The intense bonds of loyalty in the governing ANC meant that former presidents Nelson Mandela and Thabo Mbeki took a long time to reshuffle their Cabinets when ministers did not perform.
Not so with President Reshuffle, aka Jacob Zuma, who is presiding over his 12 Cabinet at today's meeting of the national executive. Researcher Gareth van Onselen found in a report released earlier this year by the Institute for Race Relations that Zuma makes so many serial and regular reshuffles that his average Cabinet has lasted only 8.6 months.
If you are a minister or deputy minister in the president's Cabinet, change is a constant: Zuma has made 133 changes to his national executive.
If Zuma was a CEO, his human resources people would be asking pointed questions about staff retention. His ministers and deputy ministers reflect a 20% retention rate.
While Mandela and Mbeki were often criticised for sticking with ministers who did not know their portfolios, it's not always clear that Zuma chops and changes for reasons of good government.
This is now how you manage a national government, it is how to sew chaos, uncertainty and disorder, and, it would seem Jacob Zuma has perfected that particular art. Gareth Van Onselen
In the report, Van Onselen adds: "The total failure of national governance is now a permanent feature of almost all public commentary."
In other words, governance is getting worse, not better with each reshuffle. And often, the reshuffles reflect factional political battles rather than administrative reasons.
The axing of former higher education minister Blade Nzimande, who has been in his post since 2009, is directly related to the campaign by the SA Communist Party (SACP) to get Zuma to step down.

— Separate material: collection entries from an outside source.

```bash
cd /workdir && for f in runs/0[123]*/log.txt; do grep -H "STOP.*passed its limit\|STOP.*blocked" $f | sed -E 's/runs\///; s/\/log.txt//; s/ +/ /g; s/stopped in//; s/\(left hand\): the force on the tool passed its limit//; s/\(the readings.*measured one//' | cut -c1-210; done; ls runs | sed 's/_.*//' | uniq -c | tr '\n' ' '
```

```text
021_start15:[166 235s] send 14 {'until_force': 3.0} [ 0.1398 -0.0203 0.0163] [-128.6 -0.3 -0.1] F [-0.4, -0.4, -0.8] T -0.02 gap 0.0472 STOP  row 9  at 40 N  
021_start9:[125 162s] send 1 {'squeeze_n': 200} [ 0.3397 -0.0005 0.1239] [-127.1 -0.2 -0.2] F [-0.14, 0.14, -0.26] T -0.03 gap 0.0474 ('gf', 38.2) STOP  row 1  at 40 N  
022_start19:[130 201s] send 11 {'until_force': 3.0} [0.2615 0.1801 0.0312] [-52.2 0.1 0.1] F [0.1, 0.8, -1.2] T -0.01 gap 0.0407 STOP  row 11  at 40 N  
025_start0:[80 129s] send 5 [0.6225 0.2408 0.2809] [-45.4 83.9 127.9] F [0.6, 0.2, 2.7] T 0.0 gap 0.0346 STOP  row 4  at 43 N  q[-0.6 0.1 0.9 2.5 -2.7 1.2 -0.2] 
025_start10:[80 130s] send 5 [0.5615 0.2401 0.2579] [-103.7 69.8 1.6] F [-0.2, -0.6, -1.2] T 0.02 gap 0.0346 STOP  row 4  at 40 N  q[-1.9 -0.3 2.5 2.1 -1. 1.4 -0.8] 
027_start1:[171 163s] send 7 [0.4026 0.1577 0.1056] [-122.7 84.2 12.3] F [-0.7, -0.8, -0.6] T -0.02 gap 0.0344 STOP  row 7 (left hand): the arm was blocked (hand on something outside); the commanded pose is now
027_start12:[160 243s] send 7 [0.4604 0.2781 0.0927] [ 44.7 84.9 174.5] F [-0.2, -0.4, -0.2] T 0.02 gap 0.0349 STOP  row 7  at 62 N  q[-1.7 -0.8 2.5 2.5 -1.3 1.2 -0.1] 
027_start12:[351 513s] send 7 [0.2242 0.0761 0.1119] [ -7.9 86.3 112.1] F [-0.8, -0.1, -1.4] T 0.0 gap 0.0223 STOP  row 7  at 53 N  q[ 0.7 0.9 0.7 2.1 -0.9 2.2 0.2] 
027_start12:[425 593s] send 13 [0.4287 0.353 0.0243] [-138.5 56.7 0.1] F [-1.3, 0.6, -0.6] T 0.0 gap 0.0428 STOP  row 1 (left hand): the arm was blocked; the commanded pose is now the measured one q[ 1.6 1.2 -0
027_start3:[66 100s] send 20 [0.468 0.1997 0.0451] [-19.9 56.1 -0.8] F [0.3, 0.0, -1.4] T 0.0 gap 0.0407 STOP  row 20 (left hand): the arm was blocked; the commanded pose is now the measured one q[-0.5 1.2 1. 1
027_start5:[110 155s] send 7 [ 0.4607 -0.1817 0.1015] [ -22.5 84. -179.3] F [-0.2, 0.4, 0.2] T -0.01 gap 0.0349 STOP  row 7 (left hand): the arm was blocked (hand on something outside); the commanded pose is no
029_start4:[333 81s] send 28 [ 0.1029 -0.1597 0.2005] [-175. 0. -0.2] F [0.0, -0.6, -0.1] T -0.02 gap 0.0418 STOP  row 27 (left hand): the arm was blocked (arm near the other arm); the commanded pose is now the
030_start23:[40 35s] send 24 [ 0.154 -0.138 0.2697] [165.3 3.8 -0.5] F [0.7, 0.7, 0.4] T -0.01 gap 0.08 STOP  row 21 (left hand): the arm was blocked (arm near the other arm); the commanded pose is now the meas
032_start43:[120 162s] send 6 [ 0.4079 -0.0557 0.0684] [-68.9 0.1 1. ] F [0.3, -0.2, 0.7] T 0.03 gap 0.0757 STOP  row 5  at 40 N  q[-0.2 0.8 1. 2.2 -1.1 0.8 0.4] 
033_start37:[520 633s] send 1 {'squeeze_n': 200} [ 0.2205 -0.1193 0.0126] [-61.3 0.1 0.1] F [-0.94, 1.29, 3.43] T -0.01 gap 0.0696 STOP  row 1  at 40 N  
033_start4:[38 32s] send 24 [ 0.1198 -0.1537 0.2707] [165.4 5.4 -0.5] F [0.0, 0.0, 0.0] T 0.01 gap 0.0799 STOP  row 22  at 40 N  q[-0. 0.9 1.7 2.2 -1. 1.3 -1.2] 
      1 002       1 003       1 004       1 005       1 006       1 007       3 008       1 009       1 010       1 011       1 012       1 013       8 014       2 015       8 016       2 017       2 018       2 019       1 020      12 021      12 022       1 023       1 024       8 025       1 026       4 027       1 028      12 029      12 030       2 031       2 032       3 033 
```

Nzimande is also general-secretary of the SACP.
The department of communications got its seventh minister since Zuma took over as president in 2009. The short-lived Minister of Energy Mmamoloko Kubayi took over from Ayanda Dlodlo, who lasted six months before being moved to home affairs.
She will have to now deal with the suspension of high-powered director-general Mkuseni Apleni, who had a fight with former incumbent Hlengiwe Mkhize.
Apleni and Dlodlo are both former ranking soldiers of Umkhonto we Sizwe (MK) and so should be able to make up.
Zuma has parachuted his confidante and former minister of state security David Mahlobo into the energy portfolio, which is central to a powerful and nascent patronage network that will run the effort to sign the R1-trillion nuclear deal. The energy ministry has also had many changes at its top office since Zuma took office.
Zuma's earlier reshuffles were often made to improve governance, but the reshuffles in his second term have been made for political and patronage reasons.
His axing of two finance ministers, Nhlanla Nene and Pravin Gordhan, was closely related to control of the fiscal taps. Two ministers of energy, Tina Joemat-Petersson and Kubayi, were cast aside because they did not move quickly enough on the nuclear deal.
And, as with Nzimande, former minister of tourism Derek Hanekom got the axe because he spoke out on state capture.